Not everyone in the mental health industry agrees with the medical model of “mental illness” and not all of its detractors are scientologists. Back in the 1990s, Paula J. Caplan (www.PaulaJCaplan.net) wrote a book called “They Say You’re Crazy: How the World’s Most Powerful Psychiatrists Decide Who’s Normal.” She exposed the of the DSM (Diagnostic Statistical Manual of Mental Disorders.) The writers of the DSM (a manual used by medical professionals to diagnose patients with mental illnesses) decide what personality characteristics or behaviors constitute mental illness. As the DSM authors are mostly conservative white males, their definition of mental illness is biased and arbitrary. For example, homosexuality was once listed as a mental illness until the writers of the DSM changed their minds and decided it wasn’t. Just like that, millions of homosexuals were cured of “mental illness” by the fickleness of a DSM author’s pen (or perhaps keystroke.)
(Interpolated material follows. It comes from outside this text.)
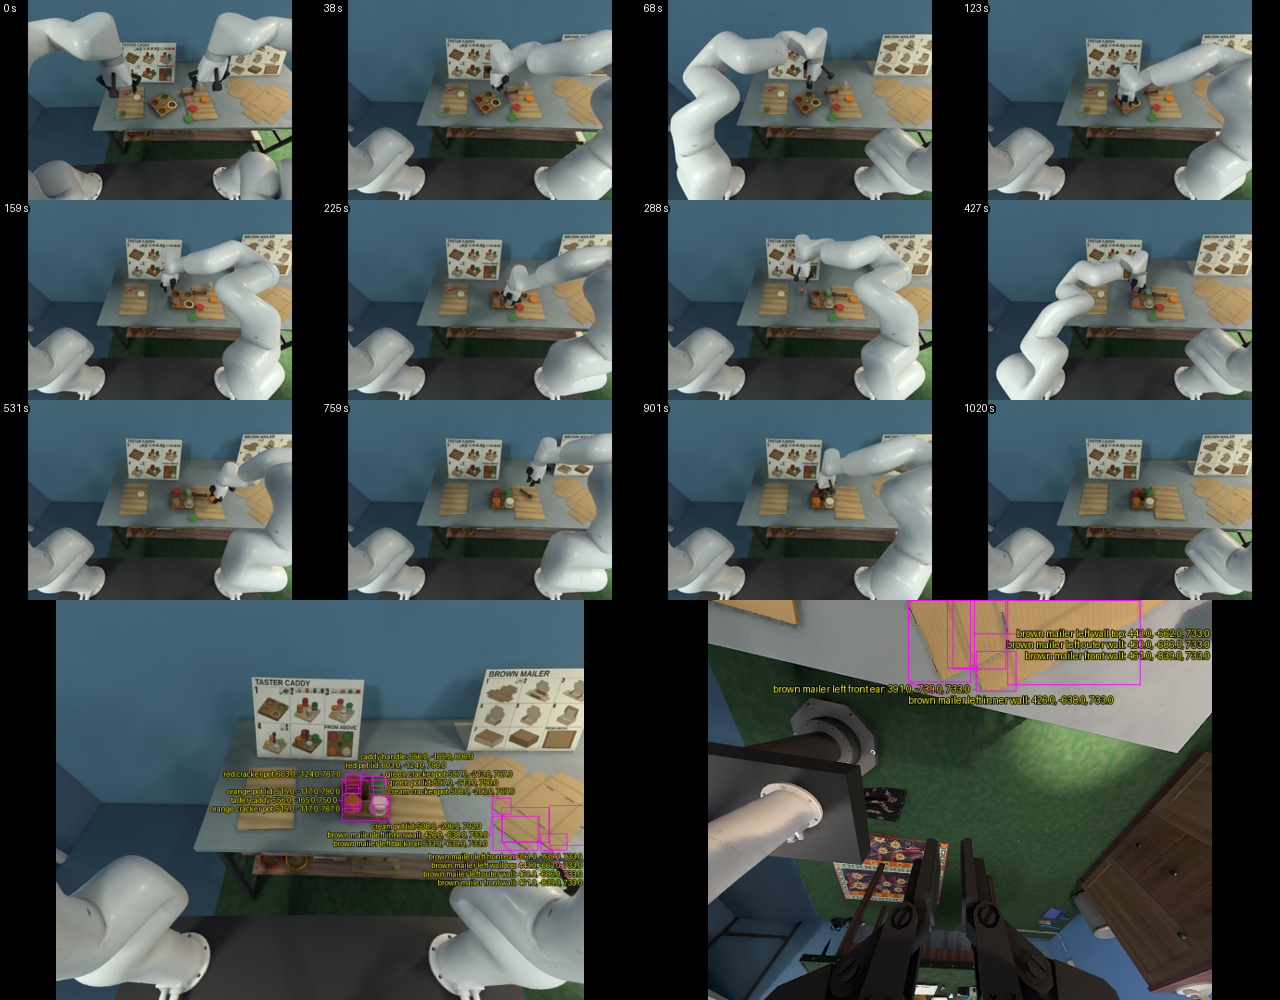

Psychologist Bruce Levine (www.BruceLevine.net) has also been decrying the mental health system’s emphasis on medicating rather than assisting people in solving their problems.
Unfortunately, such whistleblowers appear to be a minority. The majority of psychologists, social workers and psychiatrists are, like most of us, afraid of losing their jobs. Even more disturbing is that many of them are just as unable to think for themselves and to recognize flaws in the system on their own. Perhaps we need a psychologist to analyze the psychologists, to find out why so many of them are addicted to conformity.